Life is not all cakes and ale!(人生は楽しいことばかりじゃない!)
順風満帆な人生でも、時には挫折もあった方が後で振り返った時、自分の人生はあの苦難のおかげで彩られたのだと思えるし、苦しい時代を乗り切った時にしか体験できない感動もあります。
悲劇と喜劇の相対性
次のような言葉があります。
愉快な騎士のファルスタッフが登場する史劇「ヘンリー4世」からの名セリフ。ヘンリー王子の言葉。第一幕から。
真理ですよね。
わたしはシェイクスピアの真作とされる37の劇をすべて英語原文で読破しようと試みています(今のところ、10作ほど)。

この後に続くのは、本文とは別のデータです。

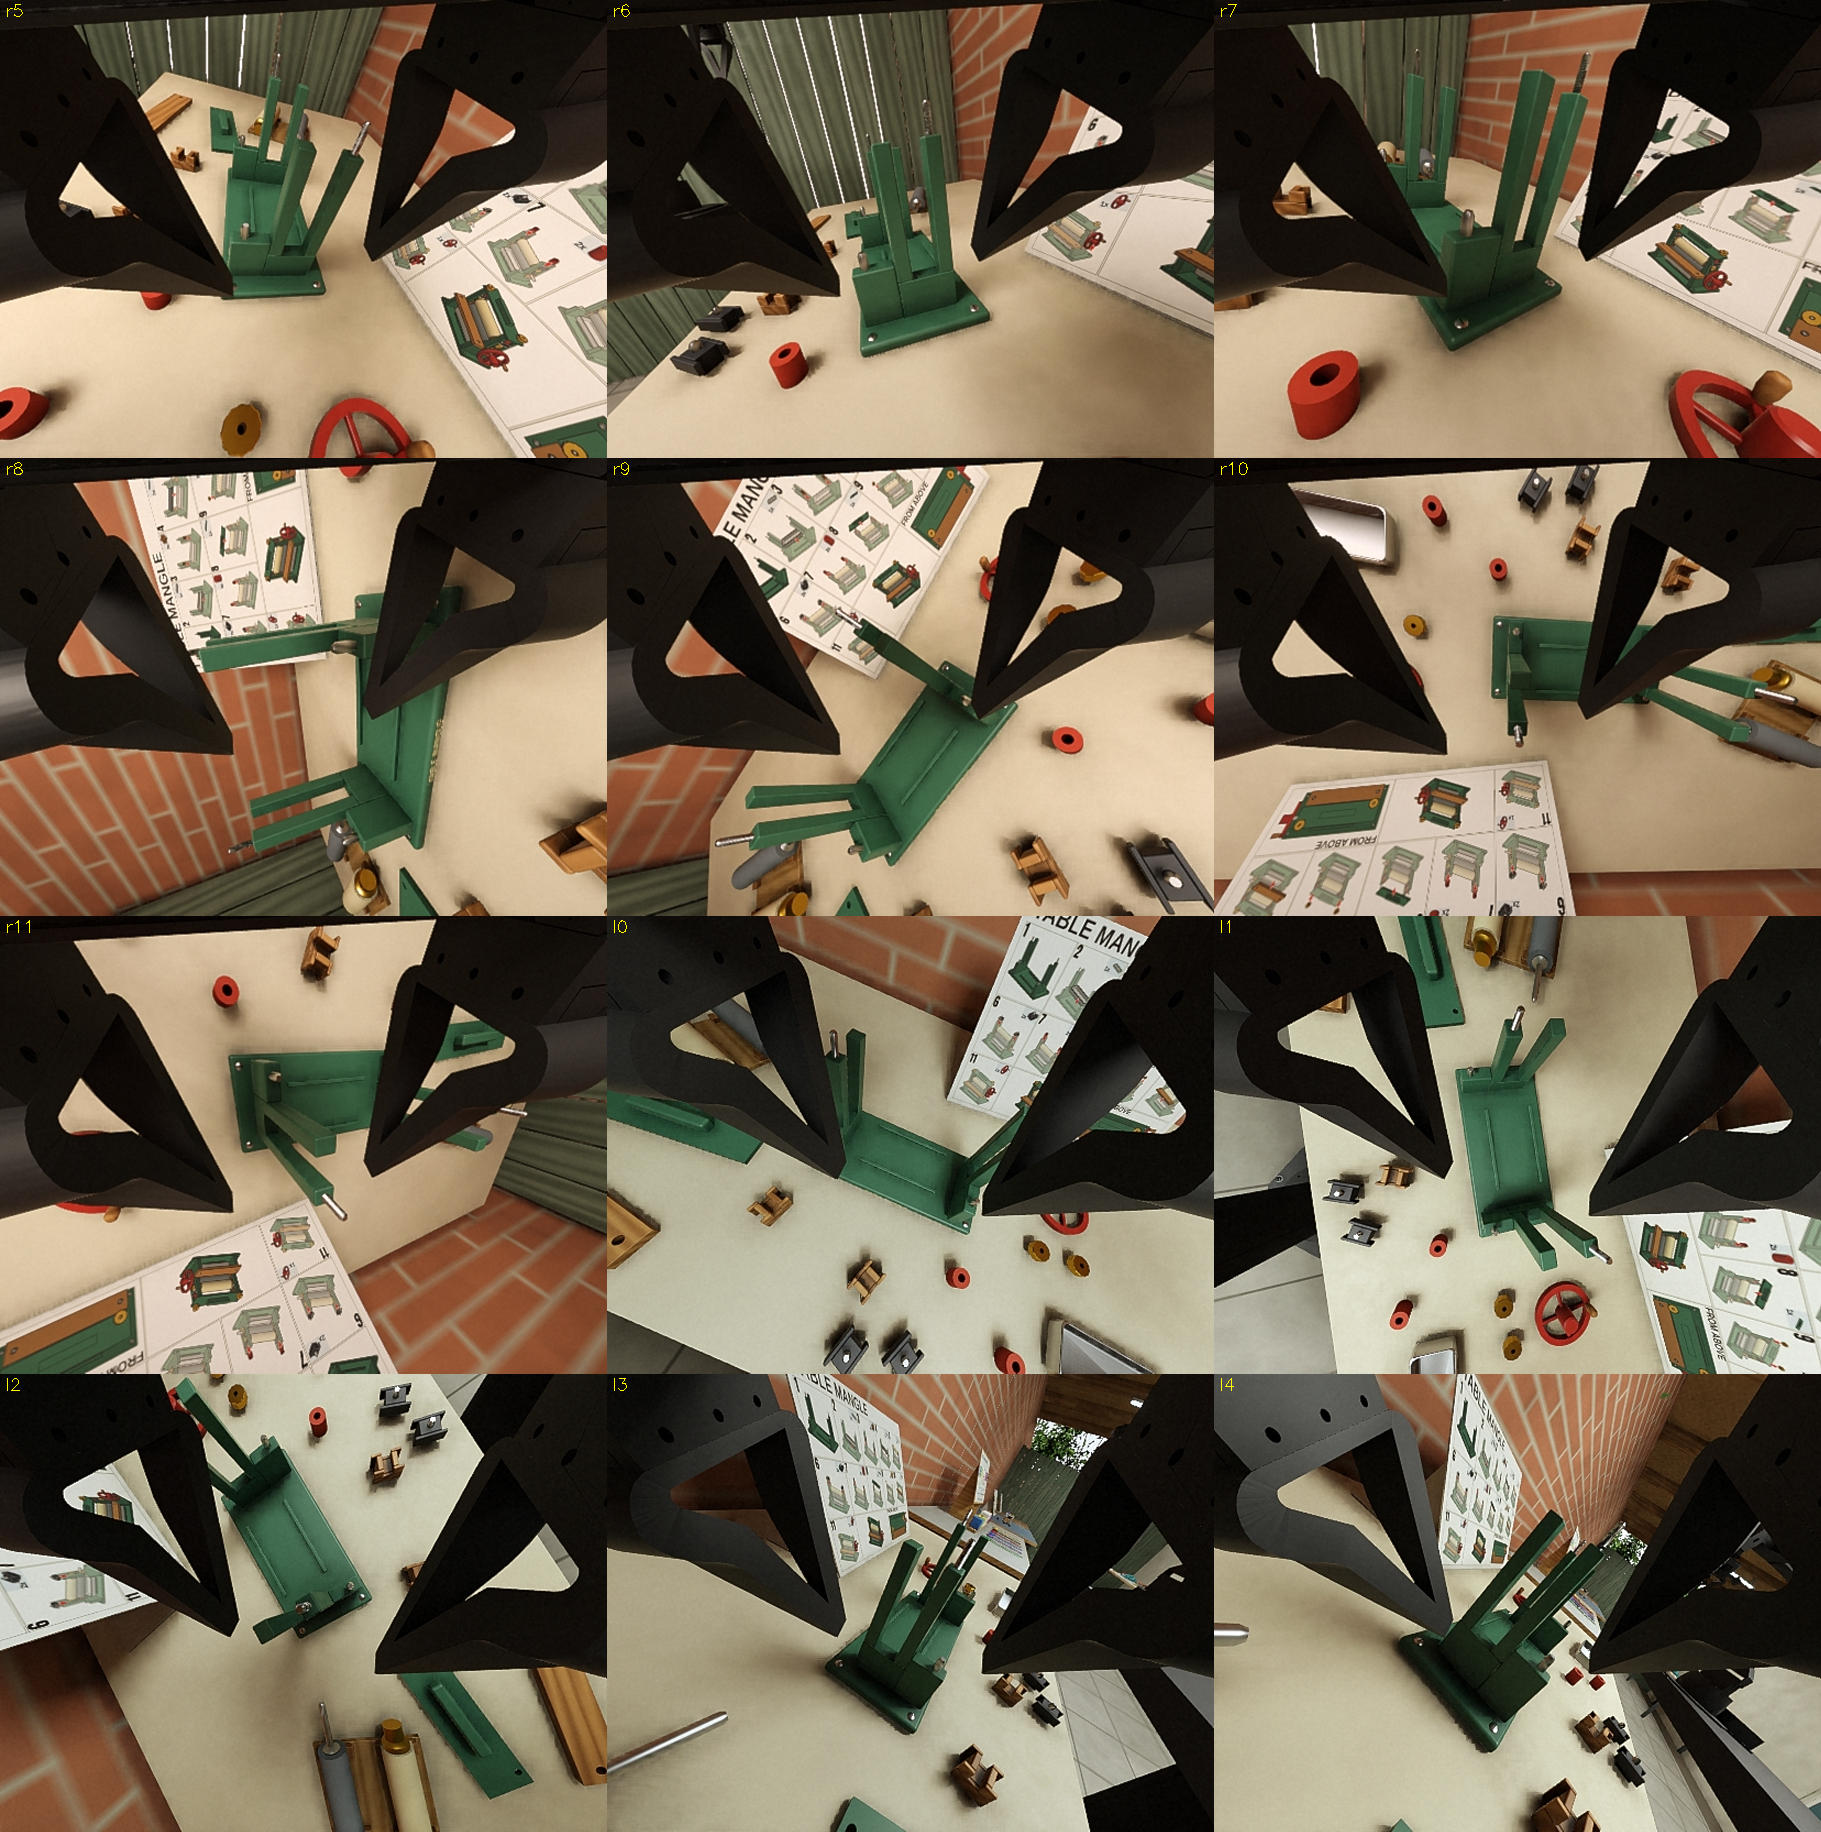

Noteへの日本語での投稿は学んだことを記憶するためのアウトプットなのですが、どんなにシェイクスピアが面白くても、人生の痛切な真理を描き出す悲劇ばかりでは心が暗くなるし、悲壮な出来事にも慣れてしまって、悲しいことだと思えなくなる。
シェイクスピアには
歴史劇:10作
悲劇:10作
喜劇:17作
あるとされます。
後期の劇は喜劇と悲劇が入り混じり、どちらともいえないとも言われますが、シェイクスピア作品の内容は本当に多岐にわたり、シェイクスピアだけ読んでいても、悲劇や喜劇を交互に読んだりすれば、ずっと飽きずに幸せでいられる人たちがたくさんいることにも納得です。
でも上記のヘンリー王子の言葉のように、シェイクスピア悲劇がどれほどに素晴らしくても、悲劇ばかり読んで見ていては人生暗くなり、楽しい喜劇ばかりだと、辛い人生を送っている人に共感できなくなる、他人の痛みを我がことのように感じなくなってしまうのかも。
だから何事も、バランスが大事。
初期の喜劇「恋の骨折り損」
悲劇の次には喜劇を読んで、明るい喜劇の次には悲しい悲劇も読まないと。
人生山あり谷ありといわれるように、明るい面と暗い面のすべてを見てこそ、人生は素晴らしい。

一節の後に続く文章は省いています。